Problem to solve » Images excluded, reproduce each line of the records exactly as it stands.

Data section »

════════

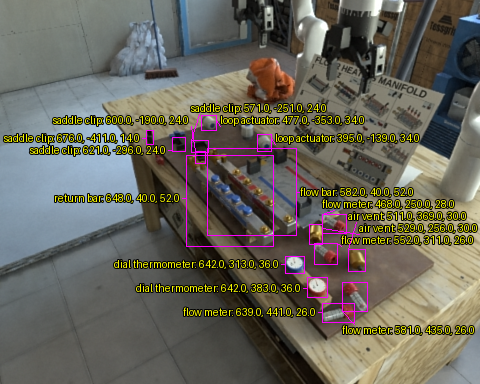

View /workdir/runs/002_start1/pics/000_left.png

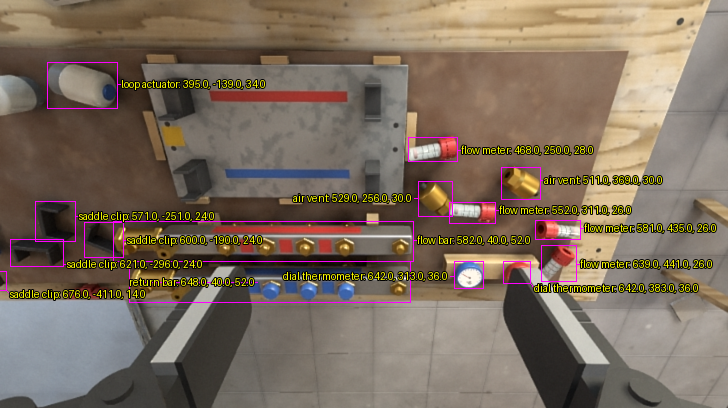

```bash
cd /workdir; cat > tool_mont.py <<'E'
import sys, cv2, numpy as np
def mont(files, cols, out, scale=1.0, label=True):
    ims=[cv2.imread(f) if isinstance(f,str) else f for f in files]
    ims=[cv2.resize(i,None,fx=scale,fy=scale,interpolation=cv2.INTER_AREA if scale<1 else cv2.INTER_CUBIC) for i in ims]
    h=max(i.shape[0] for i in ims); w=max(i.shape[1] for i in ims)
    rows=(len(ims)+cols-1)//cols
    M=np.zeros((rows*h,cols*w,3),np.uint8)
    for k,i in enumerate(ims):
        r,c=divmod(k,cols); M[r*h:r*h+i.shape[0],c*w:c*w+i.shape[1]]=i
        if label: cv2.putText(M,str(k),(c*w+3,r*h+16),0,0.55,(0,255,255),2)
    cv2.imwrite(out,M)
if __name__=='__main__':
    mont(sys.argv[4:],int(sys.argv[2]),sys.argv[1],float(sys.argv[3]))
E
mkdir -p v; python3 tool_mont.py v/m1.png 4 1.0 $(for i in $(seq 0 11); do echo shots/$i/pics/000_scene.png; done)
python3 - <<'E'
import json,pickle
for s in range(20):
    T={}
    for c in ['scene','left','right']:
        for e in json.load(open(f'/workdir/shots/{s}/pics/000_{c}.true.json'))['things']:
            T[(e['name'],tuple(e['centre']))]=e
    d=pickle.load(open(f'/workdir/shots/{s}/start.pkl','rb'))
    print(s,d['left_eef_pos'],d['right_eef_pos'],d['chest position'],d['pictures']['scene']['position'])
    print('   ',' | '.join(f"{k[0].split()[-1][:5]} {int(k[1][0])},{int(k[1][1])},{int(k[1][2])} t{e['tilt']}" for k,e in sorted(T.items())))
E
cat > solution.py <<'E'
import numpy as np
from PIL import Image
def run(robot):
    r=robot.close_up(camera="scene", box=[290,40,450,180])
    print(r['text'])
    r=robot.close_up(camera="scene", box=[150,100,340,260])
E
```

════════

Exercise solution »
View /workdir/runs/002_start1/pics/000_left.png


```bash
cd /workdir; cat > tool_mont.py <<'E'
import sys, cv2, numpy as np
def mont(files, cols, out, scale=1.0, label=True):
    ims=[cv2.imread(f) if isinstance(f,str) else f for f in files]
    ims=[cv2.resize(i,None,fx=scale,fy=scale,interpolation=cv2.INTER_AREA if scale<1 else cv2.INTER_CUBIC) for i in ims]
    h=max(i.shape[0] for i in ims); w=max(i.shape[1] for i in ims)
    rows=(len(ims)+cols-1)//cols
    M=np.zeros((rows*h,cols*w,3),np.uint8)
    for k,i in enumerate(ims):
        r,c=divmod(k,cols); M[r*h:r*h+i.shape[0],c*w:c*w+i.shape[1]]=i
        if label: cv2.putText(M,str(k),(c*w+3,r*h+16),0,0.55,(0,255,255),2)
    cv2.imwrite(out,M)
if __name__=='__main__':
    mont(sys.argv[4:],int(sys.argv[2]),sys.argv[1],float(sys.argv[3]))
E
mkdir -p v; python3 tool_mont.py v/m1.png 4 1.0 $(for i in $(seq 0 11); do echo shots/$i/pics/000_scene.png; done)
python3 - <<'E'
import json,pickle
for s in range(20):
    T={}
    for c in ['scene','left','right']:
        for e in json.load(open(f'/workdir/shots/{s}/pics/000_{c}.true.json'))['things']:
            T[(e['name'],tuple(e['centre']))]=e
    d=pickle.load(open(f'/workdir/shots/{s}/start.pkl','rb'))
    print(s,d['left_eef_pos'],d['right_eef_pos'],d['chest position'],d['pictures']['scene']['position'])
    print('   ',' | '.join(f"{k[0].split()[-1][:5]} {int(k[1][0])},{int(k[1][1])},{int(k[1][2])} t{e['tilt']}" for k,e in sorted(T.items())))
E
cat > solution.py <<'E'
import numpy as np
from PIL import Image
def run(robot):
    r=robot.close_up(camera="scene", box=[290,40,450,180])
    print(r['text'])
    r=robot.close_up(camera="scene", box=[150,100,340,260])
E
```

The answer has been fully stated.